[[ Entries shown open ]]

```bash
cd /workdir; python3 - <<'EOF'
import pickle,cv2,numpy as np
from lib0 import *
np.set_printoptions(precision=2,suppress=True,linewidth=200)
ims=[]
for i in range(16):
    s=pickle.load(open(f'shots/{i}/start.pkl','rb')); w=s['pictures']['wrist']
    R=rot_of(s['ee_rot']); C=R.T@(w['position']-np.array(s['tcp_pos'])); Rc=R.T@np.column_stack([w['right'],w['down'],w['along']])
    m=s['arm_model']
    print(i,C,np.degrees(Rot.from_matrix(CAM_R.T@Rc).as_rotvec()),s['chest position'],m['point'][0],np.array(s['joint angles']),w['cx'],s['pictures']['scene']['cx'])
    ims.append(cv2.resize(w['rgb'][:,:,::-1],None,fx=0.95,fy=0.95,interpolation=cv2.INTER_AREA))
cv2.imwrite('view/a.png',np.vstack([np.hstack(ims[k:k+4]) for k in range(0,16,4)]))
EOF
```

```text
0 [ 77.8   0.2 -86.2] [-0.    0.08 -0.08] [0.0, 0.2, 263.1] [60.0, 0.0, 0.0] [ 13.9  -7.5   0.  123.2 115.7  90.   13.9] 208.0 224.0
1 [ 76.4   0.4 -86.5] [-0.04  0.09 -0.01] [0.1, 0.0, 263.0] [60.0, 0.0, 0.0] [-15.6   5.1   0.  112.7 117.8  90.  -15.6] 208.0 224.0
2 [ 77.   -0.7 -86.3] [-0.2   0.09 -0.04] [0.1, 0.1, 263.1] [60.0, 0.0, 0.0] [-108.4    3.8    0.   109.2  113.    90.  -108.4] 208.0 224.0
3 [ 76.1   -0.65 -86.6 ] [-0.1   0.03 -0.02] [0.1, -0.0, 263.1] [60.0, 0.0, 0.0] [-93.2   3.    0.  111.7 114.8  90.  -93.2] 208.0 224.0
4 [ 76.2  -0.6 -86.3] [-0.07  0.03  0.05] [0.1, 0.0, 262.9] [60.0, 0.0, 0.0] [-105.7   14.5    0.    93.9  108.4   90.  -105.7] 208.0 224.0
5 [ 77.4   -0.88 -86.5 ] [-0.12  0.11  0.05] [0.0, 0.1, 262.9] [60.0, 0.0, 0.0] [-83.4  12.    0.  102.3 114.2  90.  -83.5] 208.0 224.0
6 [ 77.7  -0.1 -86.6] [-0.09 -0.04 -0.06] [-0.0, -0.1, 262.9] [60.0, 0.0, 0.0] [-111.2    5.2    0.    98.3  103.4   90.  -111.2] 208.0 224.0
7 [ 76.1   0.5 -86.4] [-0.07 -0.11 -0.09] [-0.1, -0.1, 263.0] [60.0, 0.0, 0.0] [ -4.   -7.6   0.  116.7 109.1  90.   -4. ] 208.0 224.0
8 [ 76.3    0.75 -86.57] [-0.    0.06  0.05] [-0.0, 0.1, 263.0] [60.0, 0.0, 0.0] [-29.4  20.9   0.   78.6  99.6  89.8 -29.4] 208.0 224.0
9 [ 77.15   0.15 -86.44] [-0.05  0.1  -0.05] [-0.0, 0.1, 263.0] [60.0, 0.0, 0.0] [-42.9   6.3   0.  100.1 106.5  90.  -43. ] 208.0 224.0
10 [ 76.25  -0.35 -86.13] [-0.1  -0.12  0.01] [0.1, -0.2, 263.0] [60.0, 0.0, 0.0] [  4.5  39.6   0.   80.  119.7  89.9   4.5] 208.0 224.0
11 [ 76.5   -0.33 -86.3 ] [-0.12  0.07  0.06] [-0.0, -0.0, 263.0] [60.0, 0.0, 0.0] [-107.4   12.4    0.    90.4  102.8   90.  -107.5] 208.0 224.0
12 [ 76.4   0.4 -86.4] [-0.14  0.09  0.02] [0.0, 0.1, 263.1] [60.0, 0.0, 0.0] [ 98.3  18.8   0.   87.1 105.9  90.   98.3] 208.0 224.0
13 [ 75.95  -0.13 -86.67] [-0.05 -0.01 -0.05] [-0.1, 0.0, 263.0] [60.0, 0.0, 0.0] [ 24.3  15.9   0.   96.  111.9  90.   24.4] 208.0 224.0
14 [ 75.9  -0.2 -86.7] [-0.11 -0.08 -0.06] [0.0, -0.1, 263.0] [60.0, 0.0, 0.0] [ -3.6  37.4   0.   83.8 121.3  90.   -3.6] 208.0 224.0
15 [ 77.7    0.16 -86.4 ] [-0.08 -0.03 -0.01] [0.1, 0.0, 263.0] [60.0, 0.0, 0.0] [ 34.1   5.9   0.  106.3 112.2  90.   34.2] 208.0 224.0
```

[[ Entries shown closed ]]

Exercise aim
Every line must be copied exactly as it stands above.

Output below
```bash
cd /workdir; python3 - <<'EOF'
import pickle,cv2,numpy as np
from lib0 import *
np.set_printoptions(precision=2,suppress=True,linewidth=200)
ims=[]
for i in range(16):
    s=pickle.load(open(f'shots/{i}/start.pkl','rb')); w=s['pictures']['wrist']
    R=rot_of(s['ee_rot']); C=R.T@(w['position']-np.array(s['tcp_pos'])); Rc=R.T@np.column_stack([w['right'],w['down'],w['along']])
    m=s['arm_model']
    print(i,C,np.degrees(Rot.from_matrix(CAM_R.T@Rc).as_rotvec()),s['chest position'],m['point'][0],np.array(s['joint angles']),w['cx'],s['pictures']['scene']['cx'])
    ims.append(cv2.resize(w['rgb'][:,:,::-1],None,fx=0.95,fy=0.95,interpolation=cv2.INTER_AREA))
cv2.imwrite('view/a.png',np.vstack([np.hstack(ims[k:k+4]) for k in range(0,16,4)]))
EOF
```

```text
0 [ 77.8   0.2 -86.2] [-0.    0.08 -0.08] [0.0, 0.2, 263.1] [60.0, 0.0, 0.0] [ 13.9  -7.5   0.  123.2 115.7  90.   13.9] 208.0 224.0
1 [ 76.4   0.4 -86.5] [-0.04  0.09 -0.01] [0.1, 0.0, 263.0] [60.0, 0.0, 0.0] [-15.6   5.1   0.  112.7 117.8  90.  -15.6] 208.0 224.0
2 [ 77.   -0.7 -86.3] [-0.2   0.09 -0.04] [0.1, 0.1, 263.1] [60.0, 0.0, 0.0] [-108.4    3.8    0.   109.2  113.    90.  -108.4] 208.0 224.0
3 [ 76.1   -0.65 -86.6 ] [-0.1   0.03 -0.02] [0.1, -0.0, 263.1] [60.0, 0.0, 0.0] [-93.2   3.    0.  111.7 114.8  90.  -93.2] 208.0 224.0
4 [ 76.2  -0.6 -86.3] [-0.07  0.03  0.05] [0.1, 0.0, 262.9] [60.0, 0.0, 0.0] [-105.7   14.5    0.    93.9  108.4   90.  -105.7] 208.0 224.0
5 [ 77.4   -0.88 -86.5 ] [-0.12  0.11  0.05] [0.0, 0.1, 262.9] [60.0, 0.0, 0.0] [-83.4  12.    0.  102.3 114.2  90.  -83.5] 208.0 224.0
6 [ 77.7  -0.1 -86.6] [-0.09 -0.04 -0.06] [-0.0, -0.1, 262.9] [60.0, 0.0, 0.0] [-111.2    5.2    0.    98.3  103.4   90.  -111.2] 208.0 224.0
7 [ 76.1   0.5 -86.4] [-0.07 -0.11 -0.09] [-0.1, -0.1, 263.0] [60.0, 0.0, 0.0] [ -4.   -7.6   0.  116.7 109.1  90.   -4. ] 208.0 224.0
8 [ 76.3    0.75 -86.57] [-0.    0.06  0.05] [-0.0, 0.1, 263.0] [60.0, 0.0, 0.0] [-29.4  20.9   0.   78.6  99.6  89.8 -29.4] 208.0 224.0
9 [ 77.15   0.15 -86.44] [-0.05  0.1  -0.05] [-0.0, 0.1, 263.0] [60.0, 0.0, 0.0] [-42.9   6.3   0.  100.1 106.5  90.  -43. ] 208.0 224.0
10 [ 76.25  -0.35 -86.13] [-0.1  -0.12  0.01] [0.1, -0.2, 263.0] [60.0, 0.0, 0.0] [  4.5  39.6   0.   80.  119.7  89.9   4.5] 208.0 224.0
11 [ 76.5   -0.33 -86.3 ] [-0.12  0.07  0.06] [-0.0, -0.0, 263.0] [60.0, 0.0, 0.0] [-107.4   12.4    0.    90.4  102.8   90.  -107.5] 208.0 224.0
12 [ 76.4   0.4 -86.4] [-0.14  0.09  0.02] [0.0, 0.1, 263.1] [60.0, 0.0, 0.0] [ 98.3  18.8   0.   87.1 105.9  90.   98.3] 208.0 224.0
13 [ 75.95  -0.13 -86.67] [-0.05 -0.01 -0.05] [-0.1, 0.0, 263.0] [60.0, 0.0, 0.0] [ 24.3  15.9   0.   96.  111.9  90.   24.4] 208.0 224.0
14 [ 75.9  -0.2 -86.7] [-0.11 -0.08 -0.06] [0.0, -0.1, 263.0] [60.0, 0.0, 0.0] [ -3.6  37.4   0.   83.8 121.3  90.   -3.6] 208.0 224.0
15 [ 77.7    0.16 -86.4 ] [-0.08 -0.03 -0.01] [0.1, 0.0, 263.0] [60.0, 0.0, 0.0] [ 34.1   5.9   0.  106.3 112.2  90.   34.2] 208.0 224.0
```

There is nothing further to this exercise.